TANGERANG SELATAN, KOMPAS.com - Serikat Pekerja Seluruh Indonesia (SPSI) Tangerang Selatan (Tangsel) mendesak agar Pemerintah Kota (Pemkot) tetap memperhatikan dan melindungi kesejahteraan kaum buruh.
Pernyataan tersebut disampaikan perwakilan buruh saat melakukan audiensi dengan Wali Kota Tangsel Airin Rachmi Diany terkait penolakan adanya Undang-Undang Cipta Kerja, Selasa (6/10/2020).
Ketua Dewan Perwakilan Daerah SPSI Tangsel Vanny Sompie mengatakan, dalam pertemuan tersebut terdapat enam orang perwakilan buruh yang hadir di Balai Kota Tangsel.
Baca juga: Serikat Pekerja Akan Ajukan Judicial Review UU Cipta Kerja
"Perwakilan Serikat meminta Pemerintah Daerah Tangsel melalui Wali Kota Tangsel agar tetap memerhatikan kesejahteraan pekerja atau buruh dan keluarganya," ujar kepada Kompas.com, Selasa.

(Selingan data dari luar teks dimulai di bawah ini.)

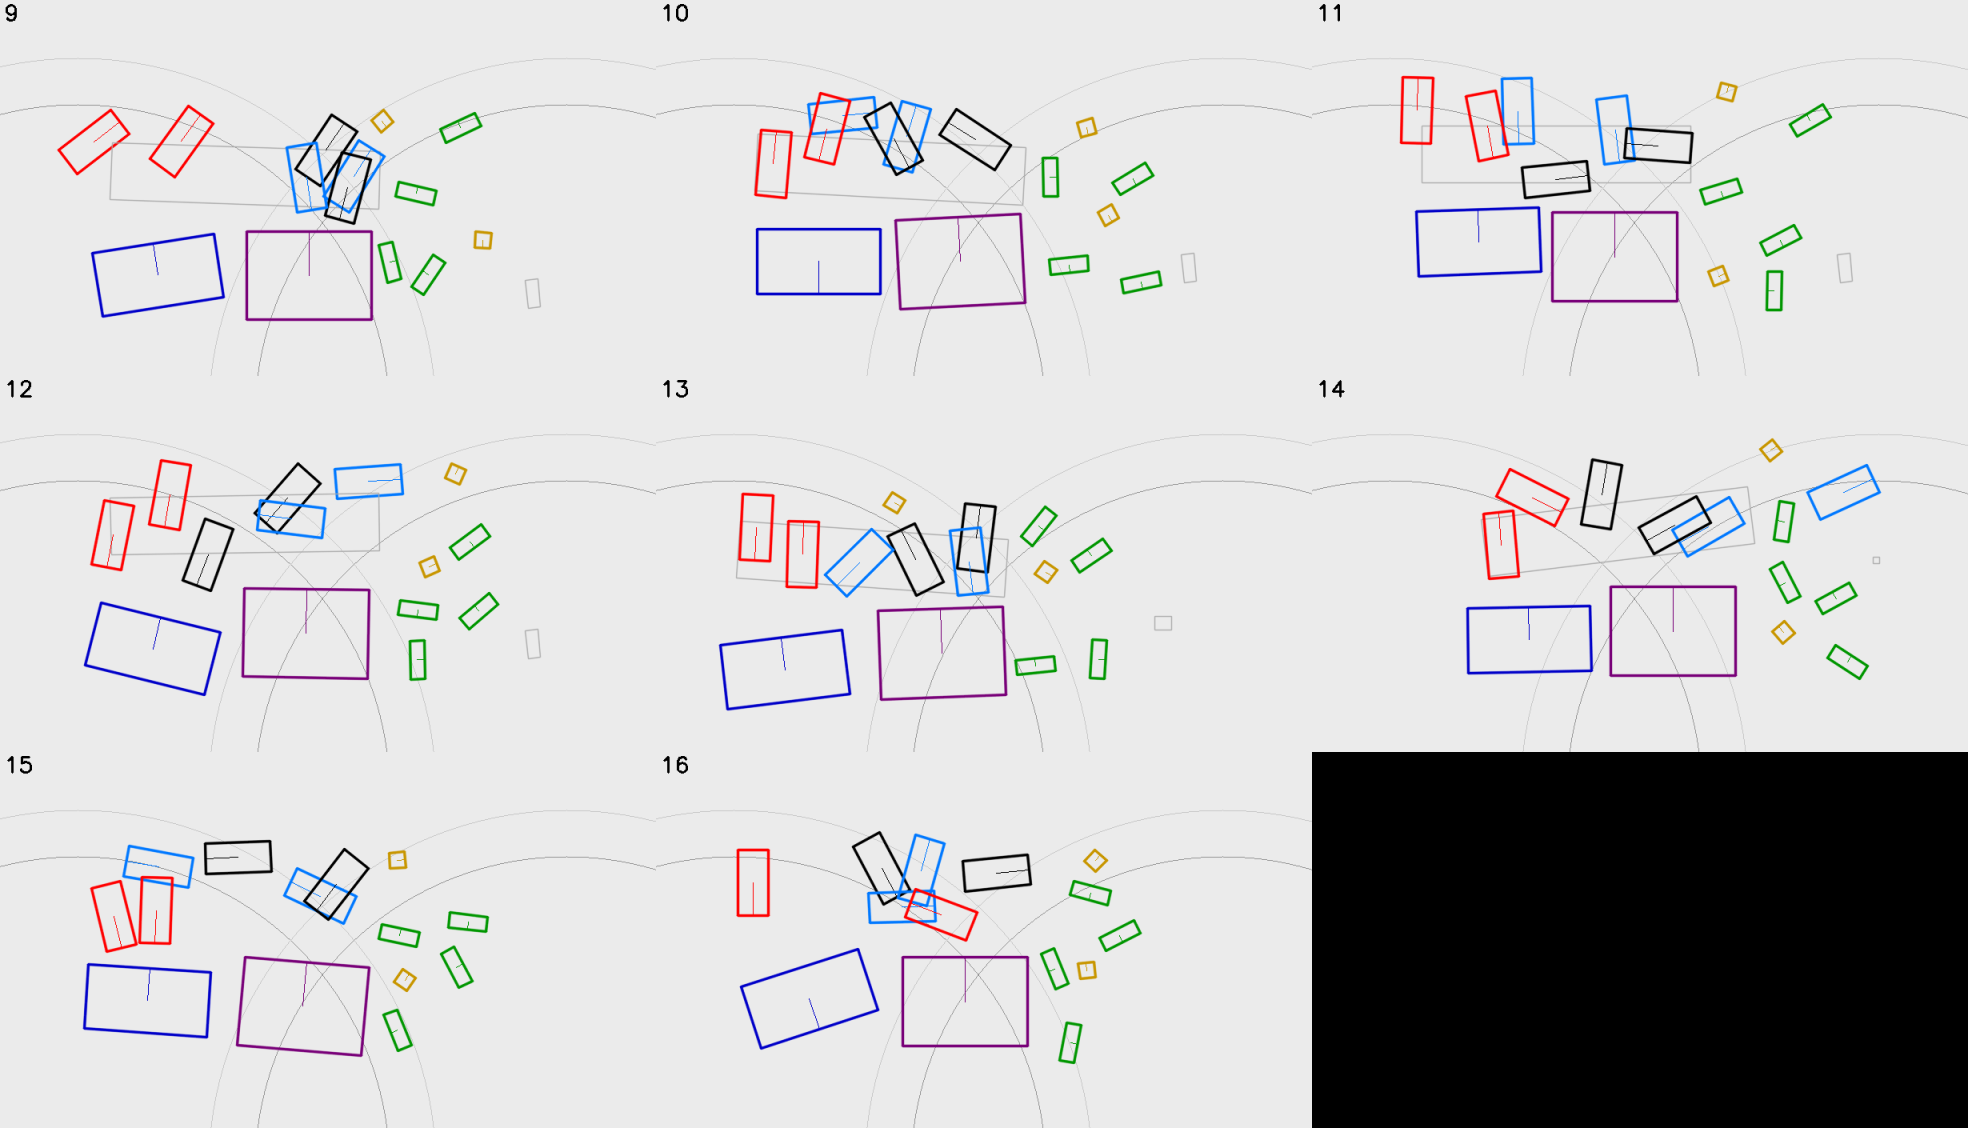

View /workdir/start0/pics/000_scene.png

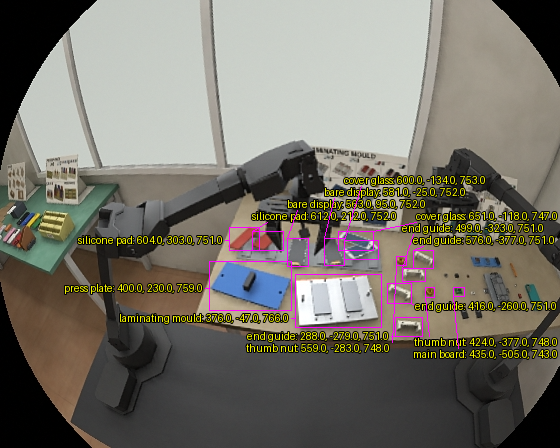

Menurut Vanny, langkah itu perlu dilakukan Pemkot Tangsel karena Undang-Undang Cipta Kerja yang disahkan pada Senin (5/10/2020) kemarin, telah mengurangi hak dan kesejahteraan para buruh.
Sehingga, kondisi tersebut berpotensi memberikan berdampak negatif terhadap pertumbuhan ekonomi di Tangsel, karena menurunnya daya beli masyarakat.
Baca juga: Menaker: Baca UU Cipta Kerja secara Utuh, Banyak Aspirasi Pekerja Diakomodasi
"Maka akan berpengaruh pada menurunnya daya beli masyarakat atau buruh yang berdampak pada melambatnya pertumbuhan ekonomi, termasuk di Tangsel," kata dia.
Sebelumnya, pengesahan UU Cipta Kerja menuai banyak sorotan dari publik. Regulasi tersebut dinilai merugikan pekerja.
Berikut sejumlah sorotan terkait Omnibus Law Cipta Kerja:
Salah satu poin yang ditolak serikat buruh adalah penghapusan upah minimum kota/kabupaten (UMK) dan diganti dengan upah minimum provinsi (UMP). Penghapusan itu dinilai membuat upah pekerja lebih rendah.
Padahal, dalam Undang-Undang Ketenagakerjaan Nomor 13 Tahun 2003 disebutkan tak boleh ada pekerja yang mendapat upah di bawah upah minimum.
Baik UMP dan UMK, ditetapkan oleh gubernur dengan memperhatikan rekomendasi dari dewan pengupahan provinsi dan bupati/wali kota.
Penetapan UMK dan UMP didasarkan atas perhitungan Kebutuhan Layak Hidup atau KLH.
Dalam draf omnibus law Bab IV tentang Ketenagakerjaan Pasal 78 disebutkan waktu kerja lembur hanya dapat dilakukan paling banyak empat jam dalam sehari dan 18 jam seminggu.
Ketentuan jam lembur itu lebih lama dibandingkan dalam UU Nomor 13 Tahun 2003, yang menyebut kerja lembur dalam satu hari maksimal 3 jam dan 14 jam dalam satu minggu.